Differences in body length and body weight were present between individual mice. The variability between mice usually fell within our historical reference ranges and was not correlated with genotype.

Gene 1406
Home Cage Observation

Changes related to genotype at 121-149 days:  

• General appearance: Seizure-like behavior, mainly homozygous females 
• Body shape: Hunched posture, mainly homozygous females 
• Movement: Lack of coordination, abnormal gait, and/or tremors, mainly homozygous females 
• Respiration: Tachypnea, mainly homozygous females 

Home cage observations were collected by animal care personnel over the lifetime of the animals.  The observables were similar to those found in the physical examination.

The following mice had home cage observations:

124-144 Day Cohort Mouse ID numbers are as follows:
14 homozygous mutant females (208179, 208180, 208181, 208189, 208191, 208197, 208198, 218984, 218985, 219246, 219250, 287346, 287347, 291150)
3 homozygous mutant males (231779, 287341, 287342)

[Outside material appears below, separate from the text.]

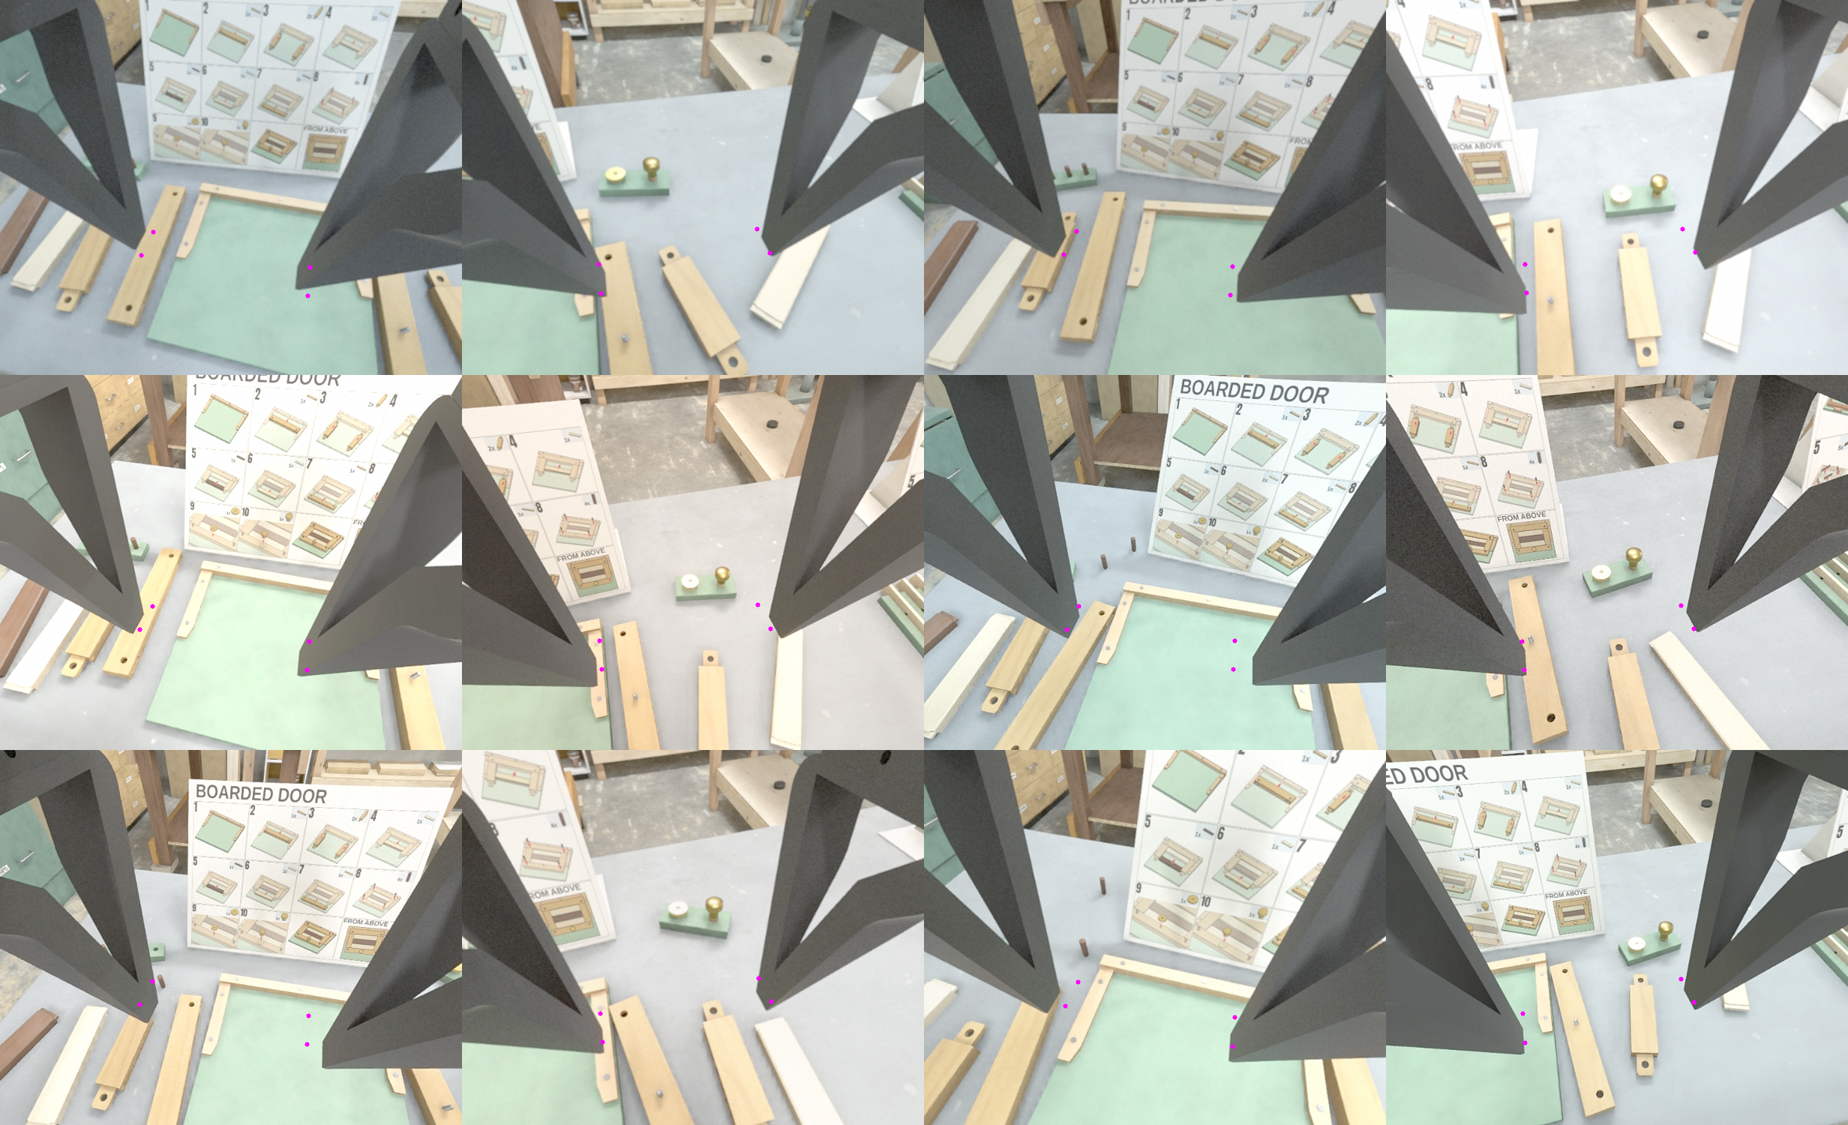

When compared to age- and gender-matched wild-type control mice, the homozygous mutant mice, mainly females, had a combination of one or more of the following findings: seizure like behavior, hunched posture, lack of coordination, abnormal gait, tremors, and/or tachypnea. The findings correlated with those at physical examination.

There were no other genotype-related or biologically significant differences noted between mutant and wild-type control mice for any of the parameters evaluated during home cage observations.